U.S. Ambassador on combatting trafficking addresses
Vatican summit
(Vatican Radio) A Vatican
summit of legal experts from around the world opens on Friday to discuss ways
of combatting human trafficking and organised crime. The two day meeting has
been organised by the Pontifical Academy of Sciences and is scheduled to
include an audience with Pope Francis and the signing of a final declaration.
Over a hundred judges,
magistrates, prosecutors, and representatives of legal organizations from some
20 different countries are sharing best practices from their experience of
working to fight trafficking, slave labour and the trade in human organs. In
particular they are exploring how they can better incorporate humanitarian
values into their legal systems, how to enhance judges’ appreciation of the
needs of survivors and how money confiscated from the traffickers can be
directed towards their victims.
Among those addressing the
opening session of the meeting is Ambassador Susan Coppedge, the
new U.S. Ambassador at Large for Monitoring and Combating Trafficking in
Persons. She talked to Philippa Hitchen about her own work in this field and
about her hopes for the Vatican conference…
Ambassador Coppedge begins by
praising the Vatican for convening this summit on sharing ways of improving the
prosecution of traffickers and bringing justice to their victims.
She explains how she began
her career “prosecuting polluters” at the U.S. government’s environmental
enforcement section. She then met individuals who’d been trafficked and “felt a
real calling” to represent those who don’t have a voice within the judicial
system, those who felt their families had abandoned them and society had
overlooked them.
The vulnerabilities of
victims
The ambassador talks about
the type of trafficking victims she worked with as “anyone who had
vulnerabilities”, including American kids who’d run away from home, as well as
Latin American, African and Asian women recruited into prostitution or domestic
servitude.
She notes that traffickers
tend to exploit those they know best because they understand “how to speak to
them” and how to threaten their families.

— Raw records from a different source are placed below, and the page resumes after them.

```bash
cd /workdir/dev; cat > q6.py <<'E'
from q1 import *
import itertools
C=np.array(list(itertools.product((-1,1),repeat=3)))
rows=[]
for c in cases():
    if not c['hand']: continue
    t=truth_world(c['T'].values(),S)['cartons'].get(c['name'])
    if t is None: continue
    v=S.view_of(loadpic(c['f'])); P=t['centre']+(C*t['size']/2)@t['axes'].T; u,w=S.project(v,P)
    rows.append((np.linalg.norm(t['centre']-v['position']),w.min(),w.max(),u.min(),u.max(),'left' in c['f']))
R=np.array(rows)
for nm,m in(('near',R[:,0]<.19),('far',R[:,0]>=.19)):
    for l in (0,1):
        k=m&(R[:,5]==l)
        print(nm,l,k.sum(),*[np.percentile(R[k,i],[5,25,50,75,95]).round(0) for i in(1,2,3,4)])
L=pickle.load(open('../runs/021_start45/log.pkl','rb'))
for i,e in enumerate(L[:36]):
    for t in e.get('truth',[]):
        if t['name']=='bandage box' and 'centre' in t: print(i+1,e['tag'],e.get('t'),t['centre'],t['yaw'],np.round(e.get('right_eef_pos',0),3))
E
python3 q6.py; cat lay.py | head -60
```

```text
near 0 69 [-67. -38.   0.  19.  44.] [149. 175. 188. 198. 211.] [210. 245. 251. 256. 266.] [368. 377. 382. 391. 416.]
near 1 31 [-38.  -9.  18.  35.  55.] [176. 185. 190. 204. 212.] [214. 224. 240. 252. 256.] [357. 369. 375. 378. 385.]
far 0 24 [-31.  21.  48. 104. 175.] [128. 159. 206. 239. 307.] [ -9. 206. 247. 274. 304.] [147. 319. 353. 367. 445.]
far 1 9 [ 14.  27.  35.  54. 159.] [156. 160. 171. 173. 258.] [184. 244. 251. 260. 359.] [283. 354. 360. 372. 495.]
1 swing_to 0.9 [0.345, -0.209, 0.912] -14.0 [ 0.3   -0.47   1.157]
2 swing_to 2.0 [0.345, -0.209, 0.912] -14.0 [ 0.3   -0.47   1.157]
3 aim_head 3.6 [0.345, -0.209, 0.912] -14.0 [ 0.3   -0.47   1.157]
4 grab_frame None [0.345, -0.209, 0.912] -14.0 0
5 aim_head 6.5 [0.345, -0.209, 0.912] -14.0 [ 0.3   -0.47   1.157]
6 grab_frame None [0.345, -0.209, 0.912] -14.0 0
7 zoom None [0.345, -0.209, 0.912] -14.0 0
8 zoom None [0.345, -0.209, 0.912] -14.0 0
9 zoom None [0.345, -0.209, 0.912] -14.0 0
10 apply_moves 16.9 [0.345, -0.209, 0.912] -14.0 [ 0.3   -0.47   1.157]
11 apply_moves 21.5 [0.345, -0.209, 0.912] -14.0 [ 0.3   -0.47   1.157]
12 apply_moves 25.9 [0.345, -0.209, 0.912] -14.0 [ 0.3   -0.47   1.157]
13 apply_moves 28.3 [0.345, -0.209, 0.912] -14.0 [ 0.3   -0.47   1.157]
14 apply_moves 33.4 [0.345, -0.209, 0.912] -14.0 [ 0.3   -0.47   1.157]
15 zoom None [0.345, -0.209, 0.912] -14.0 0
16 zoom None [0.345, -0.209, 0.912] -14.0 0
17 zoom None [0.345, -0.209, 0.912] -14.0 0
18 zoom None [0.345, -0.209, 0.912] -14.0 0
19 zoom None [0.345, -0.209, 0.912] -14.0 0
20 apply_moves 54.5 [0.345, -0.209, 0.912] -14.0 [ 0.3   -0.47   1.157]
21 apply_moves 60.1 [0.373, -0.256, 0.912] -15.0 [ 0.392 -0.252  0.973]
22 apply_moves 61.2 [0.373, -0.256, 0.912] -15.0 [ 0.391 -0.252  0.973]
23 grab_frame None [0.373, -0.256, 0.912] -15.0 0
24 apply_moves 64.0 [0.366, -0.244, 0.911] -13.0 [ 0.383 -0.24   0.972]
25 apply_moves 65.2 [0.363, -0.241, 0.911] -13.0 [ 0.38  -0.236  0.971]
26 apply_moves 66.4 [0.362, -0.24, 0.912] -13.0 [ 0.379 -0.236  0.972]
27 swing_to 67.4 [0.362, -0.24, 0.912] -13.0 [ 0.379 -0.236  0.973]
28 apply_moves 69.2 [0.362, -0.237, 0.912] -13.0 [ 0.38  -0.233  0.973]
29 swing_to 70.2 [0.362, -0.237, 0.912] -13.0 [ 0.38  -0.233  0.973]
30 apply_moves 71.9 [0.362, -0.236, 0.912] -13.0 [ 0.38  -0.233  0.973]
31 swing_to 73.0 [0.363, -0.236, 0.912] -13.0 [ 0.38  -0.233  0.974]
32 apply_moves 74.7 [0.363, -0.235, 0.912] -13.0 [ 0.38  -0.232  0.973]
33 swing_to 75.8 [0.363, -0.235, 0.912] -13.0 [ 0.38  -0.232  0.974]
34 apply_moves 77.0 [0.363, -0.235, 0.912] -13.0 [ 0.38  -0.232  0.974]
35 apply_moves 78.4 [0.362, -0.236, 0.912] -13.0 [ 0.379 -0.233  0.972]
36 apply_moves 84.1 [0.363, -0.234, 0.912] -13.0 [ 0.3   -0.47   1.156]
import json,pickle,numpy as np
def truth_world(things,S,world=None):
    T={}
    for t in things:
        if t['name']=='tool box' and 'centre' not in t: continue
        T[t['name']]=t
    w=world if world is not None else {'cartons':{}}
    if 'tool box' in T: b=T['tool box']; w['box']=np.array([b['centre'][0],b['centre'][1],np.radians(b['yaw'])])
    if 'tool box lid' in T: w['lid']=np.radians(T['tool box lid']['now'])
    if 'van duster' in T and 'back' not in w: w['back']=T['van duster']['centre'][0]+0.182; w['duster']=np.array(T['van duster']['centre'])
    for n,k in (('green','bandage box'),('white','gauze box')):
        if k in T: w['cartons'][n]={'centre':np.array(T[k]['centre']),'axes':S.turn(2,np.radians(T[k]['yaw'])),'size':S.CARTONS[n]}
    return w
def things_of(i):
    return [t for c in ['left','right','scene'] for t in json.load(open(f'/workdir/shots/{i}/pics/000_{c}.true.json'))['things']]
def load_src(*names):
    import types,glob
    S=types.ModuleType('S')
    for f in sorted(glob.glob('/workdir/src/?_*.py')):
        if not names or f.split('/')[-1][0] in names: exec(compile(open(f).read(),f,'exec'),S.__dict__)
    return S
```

Traffickers, she says, trade in lies,
in threats and when those don’t work they use physical violence.
Raising rights of girls
and women
The State Department’s
response to the problem, Ambassador Coppedge says, is based on educating the
public about what trafficking is and erasing the vulnerabilities of victims,
adding that “by raising the rights of girls and women everywhere you’re
decreasing their vulnerability to trafficking”.
Recounting some moving
examples of young survivors who were able to confront their traffickers, the
ambassador says she has been impressed by the resilience of young people .
Church plays vital role
She says the Church and NGOs
have a vital role to play, working at community level to educate people with a
message of caring for their fellow citizens. Pope Francis, she concludes, has
done “a remarkable job” in raising the issue of “the victimization of
individuals based on economic imbalances” and in raising the profile of the
trafficking problem on a worldwide scale.